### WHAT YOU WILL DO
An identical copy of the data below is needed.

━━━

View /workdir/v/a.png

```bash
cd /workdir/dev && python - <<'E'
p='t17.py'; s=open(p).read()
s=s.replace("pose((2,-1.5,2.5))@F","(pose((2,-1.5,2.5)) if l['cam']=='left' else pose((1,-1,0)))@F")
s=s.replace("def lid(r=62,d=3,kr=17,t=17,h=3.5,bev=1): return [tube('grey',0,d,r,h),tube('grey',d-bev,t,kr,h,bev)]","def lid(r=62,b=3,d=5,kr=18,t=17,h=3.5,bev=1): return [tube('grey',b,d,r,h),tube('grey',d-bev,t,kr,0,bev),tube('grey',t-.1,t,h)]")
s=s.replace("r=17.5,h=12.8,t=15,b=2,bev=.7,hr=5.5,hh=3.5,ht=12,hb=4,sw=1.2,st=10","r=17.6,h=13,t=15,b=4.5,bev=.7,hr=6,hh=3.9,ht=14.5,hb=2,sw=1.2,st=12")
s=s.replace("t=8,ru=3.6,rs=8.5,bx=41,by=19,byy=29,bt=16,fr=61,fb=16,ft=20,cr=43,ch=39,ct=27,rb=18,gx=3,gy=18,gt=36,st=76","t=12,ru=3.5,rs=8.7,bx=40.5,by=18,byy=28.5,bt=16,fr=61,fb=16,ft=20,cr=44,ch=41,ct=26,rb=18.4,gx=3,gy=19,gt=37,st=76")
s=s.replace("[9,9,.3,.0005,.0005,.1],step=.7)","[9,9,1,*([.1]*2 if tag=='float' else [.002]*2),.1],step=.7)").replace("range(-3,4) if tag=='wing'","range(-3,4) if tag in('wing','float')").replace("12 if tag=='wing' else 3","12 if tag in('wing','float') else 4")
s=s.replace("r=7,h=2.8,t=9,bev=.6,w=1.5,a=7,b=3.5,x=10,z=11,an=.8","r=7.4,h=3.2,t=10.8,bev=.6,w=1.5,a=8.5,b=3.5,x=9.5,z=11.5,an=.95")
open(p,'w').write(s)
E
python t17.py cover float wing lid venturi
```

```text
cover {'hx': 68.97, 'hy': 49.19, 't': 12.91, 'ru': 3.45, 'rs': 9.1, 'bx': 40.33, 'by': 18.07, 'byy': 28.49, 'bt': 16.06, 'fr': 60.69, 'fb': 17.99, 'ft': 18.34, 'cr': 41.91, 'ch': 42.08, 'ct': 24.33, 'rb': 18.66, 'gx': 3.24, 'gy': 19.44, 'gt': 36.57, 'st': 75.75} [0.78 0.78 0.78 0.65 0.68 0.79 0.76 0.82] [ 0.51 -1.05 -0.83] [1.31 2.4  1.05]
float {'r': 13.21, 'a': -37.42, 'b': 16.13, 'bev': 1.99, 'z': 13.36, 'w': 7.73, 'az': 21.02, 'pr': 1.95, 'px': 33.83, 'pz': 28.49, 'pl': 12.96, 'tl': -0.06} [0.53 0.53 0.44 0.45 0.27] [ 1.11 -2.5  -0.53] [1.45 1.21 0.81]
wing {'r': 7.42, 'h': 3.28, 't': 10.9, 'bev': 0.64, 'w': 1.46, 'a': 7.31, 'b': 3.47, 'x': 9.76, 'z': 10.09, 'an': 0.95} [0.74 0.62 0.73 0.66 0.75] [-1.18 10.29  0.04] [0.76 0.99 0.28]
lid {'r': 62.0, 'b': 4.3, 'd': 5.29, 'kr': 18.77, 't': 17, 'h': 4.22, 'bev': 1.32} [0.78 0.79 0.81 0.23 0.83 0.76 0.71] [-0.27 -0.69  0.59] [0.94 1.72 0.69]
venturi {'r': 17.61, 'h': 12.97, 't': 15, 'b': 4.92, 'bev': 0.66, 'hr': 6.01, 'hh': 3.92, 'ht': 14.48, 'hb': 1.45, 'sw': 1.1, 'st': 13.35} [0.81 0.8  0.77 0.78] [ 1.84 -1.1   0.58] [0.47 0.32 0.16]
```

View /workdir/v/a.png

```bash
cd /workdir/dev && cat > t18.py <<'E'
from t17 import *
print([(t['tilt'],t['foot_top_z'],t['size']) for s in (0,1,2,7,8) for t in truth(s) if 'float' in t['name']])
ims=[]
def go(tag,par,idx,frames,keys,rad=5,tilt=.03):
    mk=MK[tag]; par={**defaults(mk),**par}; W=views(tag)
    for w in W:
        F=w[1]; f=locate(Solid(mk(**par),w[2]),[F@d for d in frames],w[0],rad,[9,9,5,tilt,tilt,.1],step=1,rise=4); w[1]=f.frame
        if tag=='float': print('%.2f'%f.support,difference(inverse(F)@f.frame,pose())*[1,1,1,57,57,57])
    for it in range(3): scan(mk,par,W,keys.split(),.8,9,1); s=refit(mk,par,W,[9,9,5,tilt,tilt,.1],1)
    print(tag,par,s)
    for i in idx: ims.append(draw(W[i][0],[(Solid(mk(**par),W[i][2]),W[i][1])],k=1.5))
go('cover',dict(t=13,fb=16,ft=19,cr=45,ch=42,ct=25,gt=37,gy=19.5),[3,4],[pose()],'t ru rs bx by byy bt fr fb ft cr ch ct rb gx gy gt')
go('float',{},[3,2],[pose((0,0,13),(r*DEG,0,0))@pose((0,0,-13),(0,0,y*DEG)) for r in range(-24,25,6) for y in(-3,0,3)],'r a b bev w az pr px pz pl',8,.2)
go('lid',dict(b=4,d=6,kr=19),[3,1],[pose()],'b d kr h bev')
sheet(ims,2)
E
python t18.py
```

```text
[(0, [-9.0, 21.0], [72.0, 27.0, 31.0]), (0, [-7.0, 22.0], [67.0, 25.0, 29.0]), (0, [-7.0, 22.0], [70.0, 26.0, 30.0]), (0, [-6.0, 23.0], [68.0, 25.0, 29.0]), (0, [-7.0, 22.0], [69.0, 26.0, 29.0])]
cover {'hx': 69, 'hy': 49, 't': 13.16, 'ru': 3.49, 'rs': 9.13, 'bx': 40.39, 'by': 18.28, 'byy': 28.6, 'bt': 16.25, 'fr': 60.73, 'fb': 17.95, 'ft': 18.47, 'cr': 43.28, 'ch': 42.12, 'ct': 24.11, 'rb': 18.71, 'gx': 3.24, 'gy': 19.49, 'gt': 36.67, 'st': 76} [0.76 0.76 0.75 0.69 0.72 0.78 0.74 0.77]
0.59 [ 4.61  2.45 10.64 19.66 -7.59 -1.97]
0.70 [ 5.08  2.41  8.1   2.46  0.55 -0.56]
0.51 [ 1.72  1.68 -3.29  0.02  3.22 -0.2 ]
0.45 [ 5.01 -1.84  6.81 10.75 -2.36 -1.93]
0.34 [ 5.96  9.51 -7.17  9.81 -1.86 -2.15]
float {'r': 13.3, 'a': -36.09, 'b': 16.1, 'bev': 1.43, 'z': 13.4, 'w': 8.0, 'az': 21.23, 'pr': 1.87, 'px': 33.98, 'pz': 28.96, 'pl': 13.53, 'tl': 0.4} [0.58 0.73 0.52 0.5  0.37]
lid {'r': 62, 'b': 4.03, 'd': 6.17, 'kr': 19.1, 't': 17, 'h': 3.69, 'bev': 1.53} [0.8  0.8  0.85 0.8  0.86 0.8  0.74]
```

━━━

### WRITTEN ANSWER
View /workdir/v/a.png

```bash
cd /workdir/dev && python - <<'E'
p='t17.py'; s=open(p).read()
s=s.replace("pose((2,-1.5,2.5))@F","(pose((2,-1.5,2.5)) if l['cam']=='left' else pose((1,-1,0)))@F")
s=s.replace("def lid(r=62,d=3,kr=17,t=17,h=3.5,bev=1): return [tube('grey',0,d,r,h),tube('grey',d-bev,t,kr,h,bev)]","def lid(r=62,b=3,d=5,kr=18,t=17,h=3.5,bev=1): return [tube('grey',b,d,r,h),tube('grey',d-bev,t,kr,0,bev),tube('grey',t-.1,t,h)]")
s=s.replace("r=17.5,h=12.8,t=15,b=2,bev=.7,hr=5.5,hh=3.5,ht=12,hb=4,sw=1.2,st=10","r=17.6,h=13,t=15,b=4.5,bev=.7,hr=6,hh=3.9,ht=14.5,hb=2,sw=1.2,st=12")
s=s.replace("t=8,ru=3.6,rs=8.5,bx=41,by=19,byy=29,bt=16,fr=61,fb=16,ft=20,cr=43,ch=39,ct=27,rb=18,gx=3,gy=18,gt=36,st=76","t=12,ru=3.5,rs=8.7,bx=40.5,by=18,byy=28.5,bt=16,fr=61,fb=16,ft=20,cr=44,ch=41,ct=26,rb=18.4,gx=3,gy=19,gt=37,st=76")
s=s.replace("[9,9,.3,.0005,.0005,.1],step=.7)","[9,9,1,*([.1]*2 if tag=='float' else [.002]*2),.1],step=.7)").replace("range(-3,4) if tag=='wing'","range(-3,4) if tag in('wing','float')").replace("12 if tag=='wing' else 3","12 if tag in('wing','float') else 4")
s=s.replace("r=7,h=2.8,t=9,bev=.6,w=1.5,a=7,b=3.5,x=10,z=11,an=.8","r=7.4,h=3.2,t=10.8,bev=.6,w=1.5,a=8.5,b=3.5,x=9.5,z=11.5,an=.95")
open(p,'w').write(s)
E
python t17.py cover float wing lid venturi
```

```text
cover {'hx': 68.97, 'hy': 49.19, 't': 12.91, 'ru': 3.45, 'rs': 9.1, 'bx': 40.33, 'by': 18.07, 'byy': 28.49, 'bt': 16.06, 'fr': 60.69, 'fb': 17.99, 'ft': 18.34, 'cr': 41.91, 'ch': 42.08, 'ct': 24.33, 'rb': 18.66, 'gx': 3.24, 'gy': 19.44, 'gt': 36.57, 'st': 75.75} [0.78 0.78 0.78 0.65 0.68 0.79 0.76 0.82] [ 0.51 -1.05 -0.83] [1.31 2.4  1.05]
float {'r': 13.21, 'a': -37.42, 'b': 16.13, 'bev': 1.99, 'z': 13.36, 'w': 7.73, 'az': 21.02, 'pr': 1.95, 'px': 33.83, 'pz': 28.49, 'pl': 12.96, 'tl': -0.06} [0.53 0.53 0.44 0.45 0.27] [ 1.11 -2.5  -0.53] [1.45 1.21 0.81]
wing {'r': 7.42, 'h': 3.28, 't': 10.9, 'bev': 0.64, 'w': 1.46, 'a': 7.31, 'b': 3.47, 'x': 9.76, 'z': 10.09, 'an': 0.95} [0.74 0.62 0.73 0.66 0.75] [-1.18 10.29  0.04] [0.76 0.99 0.28]
lid {'r': 62.0, 'b': 4.3, 'd': 5.29, 'kr': 18.77, 't': 17, 'h': 4.22, 'bev': 1.32} [0.78 0.79 0.81 0.23 0.83 0.76 0.71] [-0.27 -0.69  0.59] [0.94 1.72 0.69]
venturi {'r': 17.61, 'h': 12.97, 't': 15, 'b': 4.92, 'bev': 0.66, 'hr': 6.01, 'hh': 3.92, 'ht': 14.48, 'hb': 1.45, 'sw': 1.1, 'st': 13.35} [0.81 0.8  0.77 0.78] [ 1.84 -1.1   0.58] [0.47 0.32 0.16]
```

View /workdir/v/a.png

```bash
cd /workdir/dev && cat > t18.py <<'E'
from t17 import *
print([(t['tilt'],t['foot_top_z'],t['size']) for s in (0,1,2,7,8) for t in truth(s) if 'float' in t['name']])
ims=[]
def go(tag,par,idx,frames,keys,rad=5,tilt=.03):
    mk=MK[tag]; par={**defaults(mk),**par}; W=views(tag)
    for w in W:
        F=w[1]; f=locate(Solid(mk(**par),w[2]),[F@d for d in frames],w[0],rad,[9,9,5,tilt,tilt,.1],step=1,rise=4); w[1]=f.frame
        if tag=='float': print('%.2f'%f.support,difference(inverse(F)@f.frame,pose())*[1,1,1,57,57,57])
    for it in range(3): scan(mk,par,W,keys.split(),.8,9,1); s=refit(mk,par,W,[9,9,5,tilt,tilt,.1],1)
    print(tag,par,s)
    for i in idx: ims.append(draw(W[i][0],[(Solid(mk(**par),W[i][2]),W[i][1])],k=1.5))
go('cover',dict(t=13,fb=16,ft=19,cr=45,ch=42,ct=25,gt=37,gy=19.5),[3,4],[pose()],'t ru rs bx by byy bt fr fb ft cr ch ct rb gx gy gt')
go('float',{},[3,2],[pose((0,0,13),(r*DEG,0,0))@pose((0,0,-13),(0,0,y*DEG)) for r in range(-24,25,6) for y in(-3,0,3)],'r a b bev w az pr px pz pl',8,.2)
go('lid',dict(b=4,d=6,kr=19),[3,1],[pose()],'b d kr h bev')
sheet(ims,2)
E
python t18.py
```

```text
[(0, [-9.0, 21.0], [72.0, 27.0, 31.0]), (0, [-7.0, 22.0], [67.0, 25.0, 29.0]), (0, [-7.0, 22.0], [70.0, 26.0, 30.0]), (0, [-6.0, 23.0], [68.0, 25.0, 29.0]), (0, [-7.0, 22.0], [69.0, 26.0, 29.0])]
cover {'hx': 69, 'hy': 49, 't': 13.16, 'ru': 3.49, 'rs': 9.13, 'bx': 40.39, 'by': 18.28, 'byy': 28.6, 'bt': 16.25, 'fr': 60.73, 'fb': 17.95, 'ft': 18.47, 'cr': 43.28, 'ch': 42.12, 'ct': 24.11, 'rb': 18.71, 'gx': 3.24, 'gy': 19.49, 'gt': 36.67, 'st': 76} [0.76 0.76 0.75 0.69 0.72 0.78 0.74 0.77]
0.59 [ 4.61  2.45 10.64 19.66 -7.59 -1.97]
0.70 [ 5.08  2.41  8.1   2.46  0.55 -0.56]
0.51 [ 1.72  1.68 -3.29  0.02  3.22 -0.2 ]
0.45 [ 5.01 -1.84  6.81 10.75 -2.36 -1.93]
0.34 [ 5.96  9.51 -7.17  9.81 -1.86 -2.15]
float {'r': 13.3, 'a': -36.09, 'b': 16.1, 'bev': 1.43, 'z': 13.4, 'w': 8.0, 'az': 21.23, 'pr': 1.87, 'px': 33.98, 'pz': 28.96, 'pl': 13.53, 'tl': 0.4} [0.58 0.73 0.52 0.5  0.37]
lid {'r': 62, 'b': 4.03, 'd': 6.17, 'kr': 19.1, 't': 17, 'h': 3.69, 'bev': 1.53} [0.8  0.8  0.85 0.8  0.86 0.8  0.74]
```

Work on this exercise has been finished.